I realized I was indeed in love with my job. I was pissed yesterday and as a result I've eaten way too much than I can chew. Thank God I didn't vomit all of that. I don't want to share work stuff that much I believe it should be private and things aren't supposed to be discussed openly in such a blog like this. But I'd like to state that I wasn't angry at all I'm just disappointed because it seems the more effort I give, the more kindness I share it always ends up in the drain. 

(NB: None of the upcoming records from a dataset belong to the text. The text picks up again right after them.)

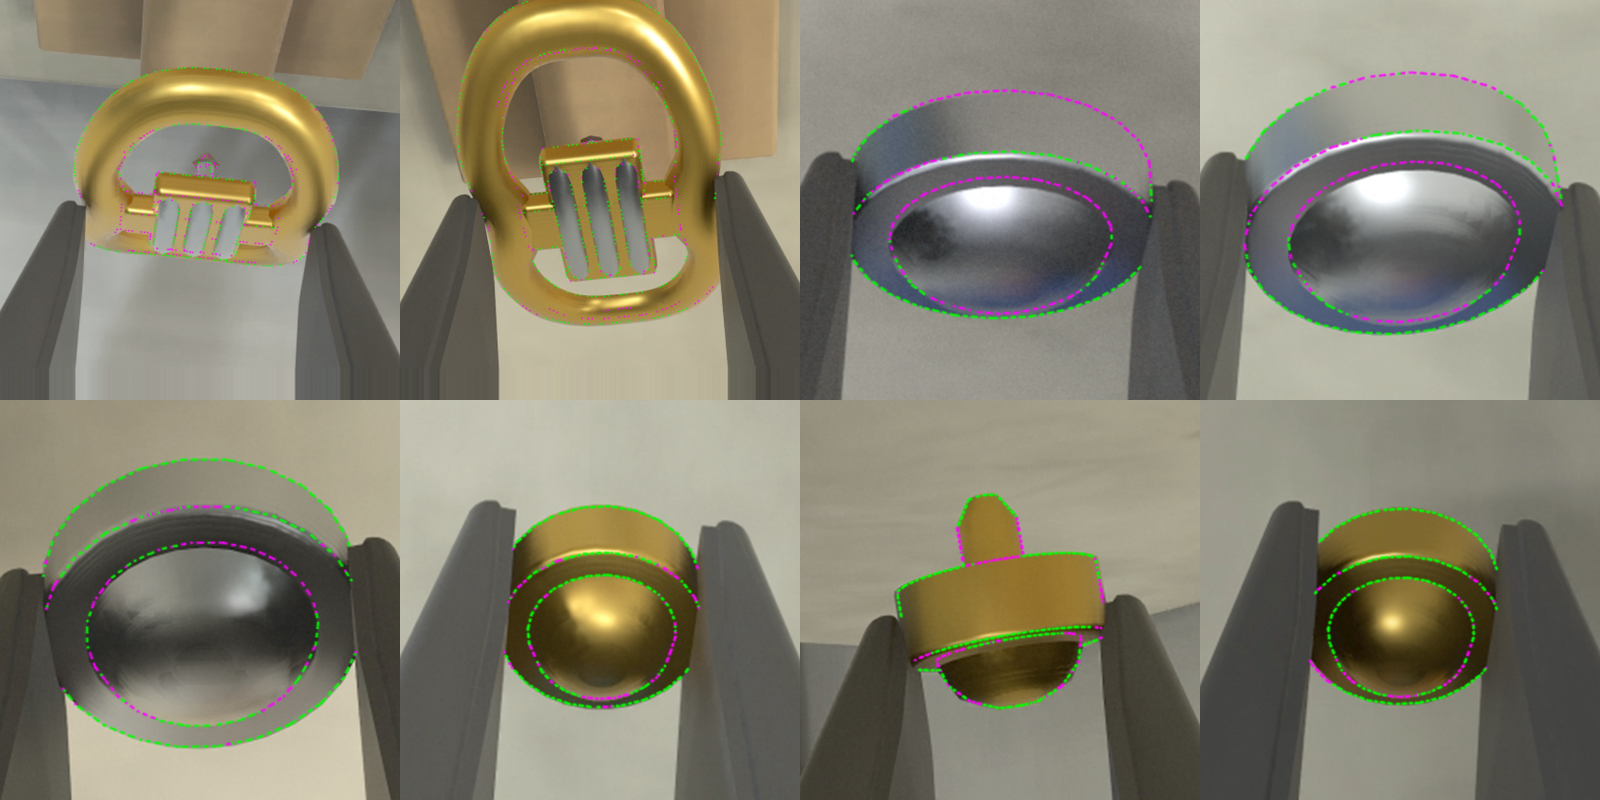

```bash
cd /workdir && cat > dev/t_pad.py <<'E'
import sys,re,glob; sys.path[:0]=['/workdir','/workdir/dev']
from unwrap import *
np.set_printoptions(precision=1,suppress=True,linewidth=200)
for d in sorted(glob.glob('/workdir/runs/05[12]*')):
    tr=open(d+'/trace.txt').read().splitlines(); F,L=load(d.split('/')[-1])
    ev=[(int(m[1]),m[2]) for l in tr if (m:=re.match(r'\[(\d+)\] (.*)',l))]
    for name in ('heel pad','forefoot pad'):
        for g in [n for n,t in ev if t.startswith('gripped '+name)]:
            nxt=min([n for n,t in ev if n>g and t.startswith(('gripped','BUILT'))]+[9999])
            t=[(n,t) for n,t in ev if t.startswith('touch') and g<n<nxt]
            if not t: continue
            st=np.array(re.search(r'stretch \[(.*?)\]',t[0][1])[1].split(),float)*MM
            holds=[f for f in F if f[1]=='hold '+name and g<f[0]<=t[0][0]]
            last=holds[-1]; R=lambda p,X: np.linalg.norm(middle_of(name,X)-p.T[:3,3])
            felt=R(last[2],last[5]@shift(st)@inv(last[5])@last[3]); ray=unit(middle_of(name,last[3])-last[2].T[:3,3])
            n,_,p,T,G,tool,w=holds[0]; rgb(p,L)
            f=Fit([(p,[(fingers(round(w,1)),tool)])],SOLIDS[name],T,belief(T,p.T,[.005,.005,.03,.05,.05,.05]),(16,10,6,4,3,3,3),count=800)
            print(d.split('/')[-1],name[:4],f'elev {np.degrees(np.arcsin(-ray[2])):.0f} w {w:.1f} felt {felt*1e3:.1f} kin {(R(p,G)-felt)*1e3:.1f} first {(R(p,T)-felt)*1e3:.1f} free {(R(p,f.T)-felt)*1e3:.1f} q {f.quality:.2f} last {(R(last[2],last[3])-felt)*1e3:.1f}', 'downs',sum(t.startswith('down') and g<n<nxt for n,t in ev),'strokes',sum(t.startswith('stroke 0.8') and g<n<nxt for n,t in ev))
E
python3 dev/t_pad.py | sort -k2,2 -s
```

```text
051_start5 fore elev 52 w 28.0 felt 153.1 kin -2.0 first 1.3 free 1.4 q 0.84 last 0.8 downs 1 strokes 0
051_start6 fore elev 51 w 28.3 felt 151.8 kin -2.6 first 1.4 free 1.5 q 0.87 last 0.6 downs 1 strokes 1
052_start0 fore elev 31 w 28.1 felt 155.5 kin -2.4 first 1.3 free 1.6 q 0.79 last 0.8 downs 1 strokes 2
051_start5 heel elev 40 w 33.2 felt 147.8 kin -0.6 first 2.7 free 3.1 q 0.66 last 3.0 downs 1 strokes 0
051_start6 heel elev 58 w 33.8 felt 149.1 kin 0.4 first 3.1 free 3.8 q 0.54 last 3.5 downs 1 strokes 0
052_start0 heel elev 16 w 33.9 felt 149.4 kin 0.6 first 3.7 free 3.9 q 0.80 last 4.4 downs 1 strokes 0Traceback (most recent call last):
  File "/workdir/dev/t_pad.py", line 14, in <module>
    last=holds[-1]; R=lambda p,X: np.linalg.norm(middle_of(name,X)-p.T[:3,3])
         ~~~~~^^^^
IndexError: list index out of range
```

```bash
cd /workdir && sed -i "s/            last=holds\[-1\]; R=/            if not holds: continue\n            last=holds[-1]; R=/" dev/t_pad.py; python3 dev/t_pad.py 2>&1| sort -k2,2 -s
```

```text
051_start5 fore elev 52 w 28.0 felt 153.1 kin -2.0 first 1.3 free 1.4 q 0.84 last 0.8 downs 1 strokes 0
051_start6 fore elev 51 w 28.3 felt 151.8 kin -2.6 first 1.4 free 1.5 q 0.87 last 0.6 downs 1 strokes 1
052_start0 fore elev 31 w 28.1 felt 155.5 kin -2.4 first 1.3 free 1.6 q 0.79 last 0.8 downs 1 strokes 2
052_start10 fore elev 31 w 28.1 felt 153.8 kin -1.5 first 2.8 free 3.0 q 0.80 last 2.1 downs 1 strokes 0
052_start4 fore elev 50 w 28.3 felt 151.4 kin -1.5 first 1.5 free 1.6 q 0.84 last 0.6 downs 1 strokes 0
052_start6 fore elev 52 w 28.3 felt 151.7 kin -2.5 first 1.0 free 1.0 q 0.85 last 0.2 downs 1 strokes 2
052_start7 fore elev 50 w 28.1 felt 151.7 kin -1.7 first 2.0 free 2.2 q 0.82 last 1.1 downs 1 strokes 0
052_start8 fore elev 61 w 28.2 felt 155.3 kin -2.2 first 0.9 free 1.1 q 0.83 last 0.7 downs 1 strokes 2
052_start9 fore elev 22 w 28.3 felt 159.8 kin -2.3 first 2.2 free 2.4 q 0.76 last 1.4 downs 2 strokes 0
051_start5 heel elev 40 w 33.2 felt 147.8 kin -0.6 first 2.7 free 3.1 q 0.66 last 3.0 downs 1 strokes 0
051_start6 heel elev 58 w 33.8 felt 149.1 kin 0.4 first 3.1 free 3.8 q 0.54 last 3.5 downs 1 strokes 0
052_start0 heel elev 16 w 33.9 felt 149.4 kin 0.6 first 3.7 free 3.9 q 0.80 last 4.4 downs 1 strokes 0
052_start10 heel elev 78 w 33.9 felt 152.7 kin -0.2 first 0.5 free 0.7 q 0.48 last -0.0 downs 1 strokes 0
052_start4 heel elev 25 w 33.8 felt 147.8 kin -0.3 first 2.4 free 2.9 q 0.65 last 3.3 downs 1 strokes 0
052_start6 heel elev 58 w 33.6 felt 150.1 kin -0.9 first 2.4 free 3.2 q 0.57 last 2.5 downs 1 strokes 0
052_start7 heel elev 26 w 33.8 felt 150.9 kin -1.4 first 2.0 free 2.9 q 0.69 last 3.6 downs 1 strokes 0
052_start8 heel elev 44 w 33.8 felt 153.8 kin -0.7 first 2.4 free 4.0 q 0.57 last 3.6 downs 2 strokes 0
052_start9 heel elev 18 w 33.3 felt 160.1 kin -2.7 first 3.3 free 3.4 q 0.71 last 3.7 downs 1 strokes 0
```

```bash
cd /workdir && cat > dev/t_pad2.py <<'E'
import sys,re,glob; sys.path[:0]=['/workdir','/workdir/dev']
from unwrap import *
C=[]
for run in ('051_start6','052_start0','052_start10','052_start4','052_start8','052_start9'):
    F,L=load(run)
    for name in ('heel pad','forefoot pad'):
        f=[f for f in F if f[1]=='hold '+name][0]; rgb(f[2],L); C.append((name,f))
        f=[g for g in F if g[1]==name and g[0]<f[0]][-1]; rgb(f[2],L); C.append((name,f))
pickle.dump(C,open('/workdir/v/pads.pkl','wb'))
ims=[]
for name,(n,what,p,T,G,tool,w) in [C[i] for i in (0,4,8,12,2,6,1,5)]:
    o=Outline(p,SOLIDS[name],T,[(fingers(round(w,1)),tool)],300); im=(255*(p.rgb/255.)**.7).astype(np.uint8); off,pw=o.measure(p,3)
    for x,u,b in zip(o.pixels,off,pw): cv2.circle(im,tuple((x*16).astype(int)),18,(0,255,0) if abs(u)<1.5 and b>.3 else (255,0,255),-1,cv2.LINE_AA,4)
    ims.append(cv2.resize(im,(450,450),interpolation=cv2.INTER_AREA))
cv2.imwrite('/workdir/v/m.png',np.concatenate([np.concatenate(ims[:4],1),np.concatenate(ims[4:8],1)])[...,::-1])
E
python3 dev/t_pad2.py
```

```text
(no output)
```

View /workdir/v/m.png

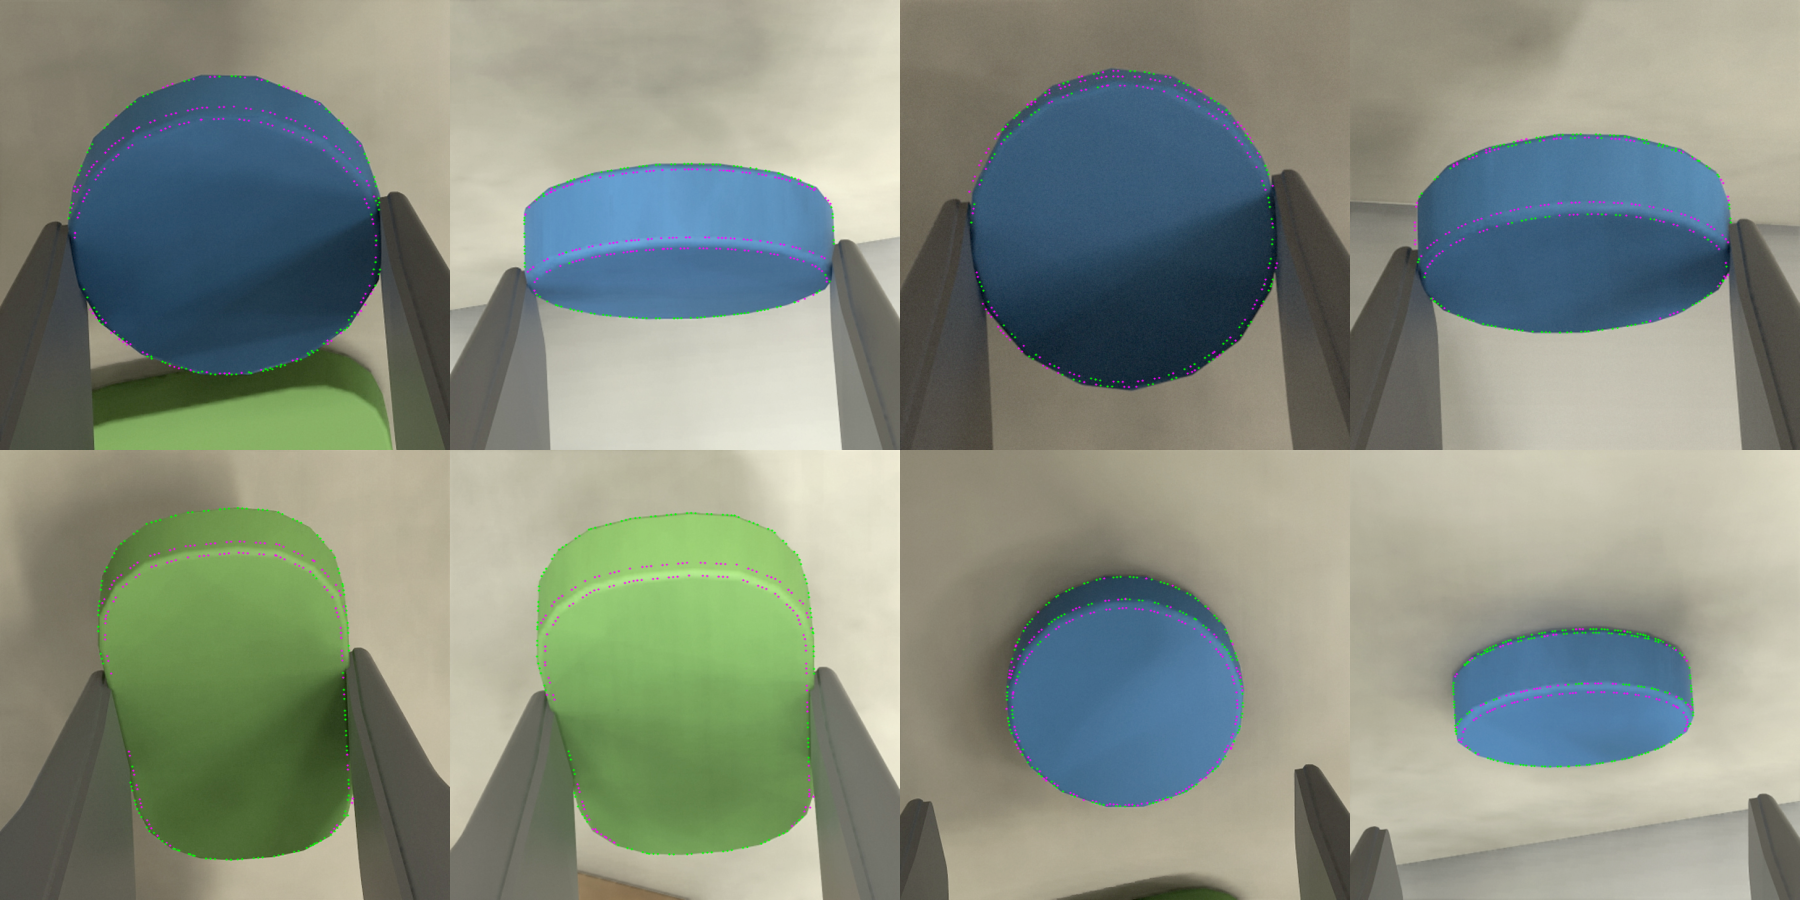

But I find fulfillment in these things for I like to follow this:
People are unreasonable, illogical and self-centered.
Love them anyway.
If you do good, people will accuse you of selfish, ulterior motives.
Do good anyway.
If you are successful, you will win false friends and true enemies.
Succeed anyway.
The good you do today will be forgotten tomorrow.
Do good anyway.
Honesty and frankness make you vulnerable.
Be honest and frank anyway.
The biggest person with the biggest ideas can be shot down by the smallest person with the smallest mind.
Think big anyway.
What you spend years building may be destroyed overnight.
Build anyway.
People really need help but may attack if you help them.
Help people anyway.
Give the world the best you have and you might get kicked in the teeth.
Give the world the best you've got anyway.

Dr. Kent M. Keith

 I don't want to be bitter. I know I'm just getting started and it's too early for me to give up. It's hard to keep up with people with different perspectives for I cannot please everybody and I don't want to please everybody. I am not a machine, a robot that will bow with your every whims but I believe that I have a duty to accomplish, a vision to fill, and a mission to oneself that I needed to give my best shot.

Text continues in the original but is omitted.